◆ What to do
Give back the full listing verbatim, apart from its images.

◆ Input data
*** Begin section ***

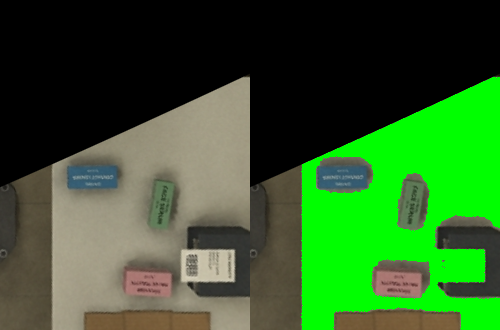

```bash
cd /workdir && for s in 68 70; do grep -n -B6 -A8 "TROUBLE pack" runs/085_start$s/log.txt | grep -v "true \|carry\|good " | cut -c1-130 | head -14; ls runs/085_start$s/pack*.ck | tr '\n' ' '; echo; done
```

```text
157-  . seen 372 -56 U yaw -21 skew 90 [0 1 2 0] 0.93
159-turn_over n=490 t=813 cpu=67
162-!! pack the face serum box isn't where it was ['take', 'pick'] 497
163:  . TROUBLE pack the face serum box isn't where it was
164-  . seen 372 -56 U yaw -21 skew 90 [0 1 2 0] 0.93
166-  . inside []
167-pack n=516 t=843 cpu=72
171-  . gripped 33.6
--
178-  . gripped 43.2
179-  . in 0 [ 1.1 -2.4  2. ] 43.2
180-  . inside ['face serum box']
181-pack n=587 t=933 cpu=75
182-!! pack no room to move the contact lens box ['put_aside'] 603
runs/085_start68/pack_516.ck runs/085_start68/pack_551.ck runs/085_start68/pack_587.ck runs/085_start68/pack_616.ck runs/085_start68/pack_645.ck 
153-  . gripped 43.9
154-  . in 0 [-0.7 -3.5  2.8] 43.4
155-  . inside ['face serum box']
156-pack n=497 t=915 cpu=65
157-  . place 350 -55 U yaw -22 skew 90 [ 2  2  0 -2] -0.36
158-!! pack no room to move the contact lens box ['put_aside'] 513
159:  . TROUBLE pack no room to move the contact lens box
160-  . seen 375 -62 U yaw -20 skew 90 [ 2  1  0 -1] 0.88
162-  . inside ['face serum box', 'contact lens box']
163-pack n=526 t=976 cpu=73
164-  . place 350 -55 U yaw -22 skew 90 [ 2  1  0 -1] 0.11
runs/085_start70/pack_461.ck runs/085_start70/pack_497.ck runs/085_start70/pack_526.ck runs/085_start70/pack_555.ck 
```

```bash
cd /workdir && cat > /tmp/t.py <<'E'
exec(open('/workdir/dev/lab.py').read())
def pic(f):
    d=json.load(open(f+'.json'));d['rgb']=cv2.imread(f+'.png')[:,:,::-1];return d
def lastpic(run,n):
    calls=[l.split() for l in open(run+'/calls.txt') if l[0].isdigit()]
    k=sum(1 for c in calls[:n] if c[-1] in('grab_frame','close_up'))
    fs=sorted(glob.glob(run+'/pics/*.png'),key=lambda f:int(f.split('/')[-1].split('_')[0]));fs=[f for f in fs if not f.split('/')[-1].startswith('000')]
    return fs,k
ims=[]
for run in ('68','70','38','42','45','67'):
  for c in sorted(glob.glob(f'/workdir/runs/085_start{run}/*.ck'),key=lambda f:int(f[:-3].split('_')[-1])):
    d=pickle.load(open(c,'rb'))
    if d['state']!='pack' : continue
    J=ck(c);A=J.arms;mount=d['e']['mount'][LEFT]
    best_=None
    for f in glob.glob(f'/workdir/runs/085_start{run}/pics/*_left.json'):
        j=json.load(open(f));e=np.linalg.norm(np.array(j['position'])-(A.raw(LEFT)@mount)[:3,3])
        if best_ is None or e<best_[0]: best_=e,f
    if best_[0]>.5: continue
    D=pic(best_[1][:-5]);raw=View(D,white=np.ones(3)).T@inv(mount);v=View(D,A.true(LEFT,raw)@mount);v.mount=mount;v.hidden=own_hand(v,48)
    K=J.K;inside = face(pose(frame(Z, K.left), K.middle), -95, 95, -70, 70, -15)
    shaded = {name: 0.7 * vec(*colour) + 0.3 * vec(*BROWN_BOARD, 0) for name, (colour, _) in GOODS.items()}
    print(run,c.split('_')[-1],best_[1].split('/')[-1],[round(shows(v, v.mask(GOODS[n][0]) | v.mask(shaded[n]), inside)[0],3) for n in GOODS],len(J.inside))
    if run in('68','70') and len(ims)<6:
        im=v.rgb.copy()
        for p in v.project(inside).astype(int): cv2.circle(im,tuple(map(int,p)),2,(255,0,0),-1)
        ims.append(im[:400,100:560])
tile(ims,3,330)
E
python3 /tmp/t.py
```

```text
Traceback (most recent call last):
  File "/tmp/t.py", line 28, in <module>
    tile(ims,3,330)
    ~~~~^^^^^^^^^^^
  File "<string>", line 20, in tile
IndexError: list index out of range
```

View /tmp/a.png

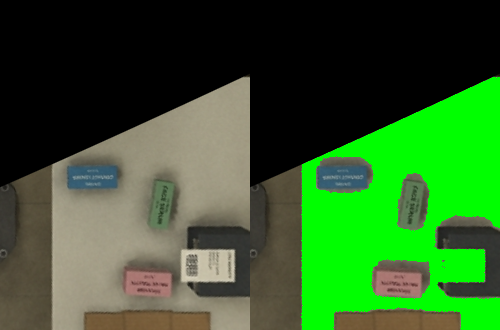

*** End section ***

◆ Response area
```bash
cd /workdir && for s in 68 70; do grep -n -B6 -A8 "TROUBLE pack" runs/085_start$s/log.txt | grep -v "true \|carry\|good " | cut -c1-130 | head -14; ls runs/085_start$s/pack*.ck | tr '\n' ' '; echo; done
```

```text
157-  . seen 372 -56 U yaw -21 skew 90 [0 1 2 0] 0.93
159-turn_over n=490 t=813 cpu=67
162-!! pack the face serum box isn't where it was ['take', 'pick'] 497
163:  . TROUBLE pack the face serum box isn't where it was
164-  . seen 372 -56 U yaw -21 skew 90 [0 1 2 0] 0.93
166-  . inside []
167-pack n=516 t=843 cpu=72
171-  . gripped 33.6
--
178-  . gripped 43.2
179-  . in 0 [ 1.1 -2.4  2. ] 43.2
180-  . inside ['face serum box']
181-pack n=587 t=933 cpu=75
182-!! pack no room to move the contact lens box ['put_aside'] 603
runs/085_start68/pack_516.ck runs/085_start68/pack_551.ck runs/085_start68/pack_587.ck runs/085_start68/pack_616.ck runs/085_start68/pack_645.ck 
153-  . gripped 43.9
154-  . in 0 [-0.7 -3.5  2.8] 43.4
155-  . inside ['face serum box']
156-pack n=497 t=915 cpu=65
157-  . place 350 -55 U yaw -22 skew 90 [ 2  2  0 -2] -0.36
158-!! pack no room to move the contact lens box ['put_aside'] 513
159:  . TROUBLE pack no room to move the contact lens box
160-  . seen 375 -62 U yaw -20 skew 90 [ 2  1  0 -1] 0.88
162-  . inside ['face serum box', 'contact lens box']
163-pack n=526 t=976 cpu=73
164-  . place 350 -55 U yaw -22 skew 90 [ 2  1  0 -1] 0.11
runs/085_start70/pack_461.ck runs/085_start70/pack_497.ck runs/085_start70/pack_526.ck runs/085_start70/pack_555.ck 
```

```bash
cd /workdir && cat > /tmp/t.py <<'E'
exec(open('/workdir/dev/lab.py').read())
def pic(f):
    d=json.load(open(f+'.json'));d['rgb']=cv2.imread(f+'.png')[:,:,::-1];return d
def lastpic(run,n):
    calls=[l.split() for l in open(run+'/calls.txt') if l[0].isdigit()]
    k=sum(1 for c in calls[:n] if c[-1] in('grab_frame','close_up'))
    fs=sorted(glob.glob(run+'/pics/*.png'),key=lambda f:int(f.split('/')[-1].split('_')[0]));fs=[f for f in fs if not f.split('/')[-1].startswith('000')]
    return fs,k
ims=[]
for run in ('68','70','38','42','45','67'):
  for c in sorted(glob.glob(f'/workdir/runs/085_start{run}/*.ck'),key=lambda f:int(f[:-3].split('_')[-1])):
    d=pickle.load(open(c,'rb'))
    if d['state']!='pack' : continue
    J=ck(c);A=J.arms;mount=d['e']['mount'][LEFT]
    best_=None
    for f in glob.glob(f'/workdir/runs/085_start{run}/pics/*_left.json'):
        j=json.load(open(f));e=np.linalg.norm(np.array(j['position'])-(A.raw(LEFT)@mount)[:3,3])
        if best_ is None or e<best_[0]: best_=e,f
    if best_[0]>.5: continue
    D=pic(best_[1][:-5]);raw=View(D,white=np.ones(3)).T@inv(mount);v=View(D,A.true(LEFT,raw)@mount);v.mount=mount;v.hidden=own_hand(v,48)
    K=J.K;inside = face(pose(frame(Z, K.left), K.middle), -95, 95, -70, 70, -15)
    shaded = {name: 0.7 * vec(*colour) + 0.3 * vec(*BROWN_BOARD, 0) for name, (colour, _) in GOODS.items()}
    print(run,c.split('_')[-1],best_[1].split('/')[-1],[round(shows(v, v.mask(GOODS[n][0]) | v.mask(shaded[n]), inside)[0],3) for n in GOODS],len(J.inside))
    if run in('68','70') and len(ims)<6:
        im=v.rgb.copy()
        for p in v.project(inside).astype(int): cv2.circle(im,tuple(map(int,p)),2,(255,0,0),-1)
        ims.append(im[:400,100:560])
tile(ims,3,330)
E
python3 /tmp/t.py
```

```text
Traceback (most recent call last):
  File "/tmp/t.py", line 28, in <module>
    tile(ims,3,330)
    ~~~~^^^^^^^^^^^
  File "<string>", line 20, in tile
IndexError: list index out of range
```

View /tmp/a.png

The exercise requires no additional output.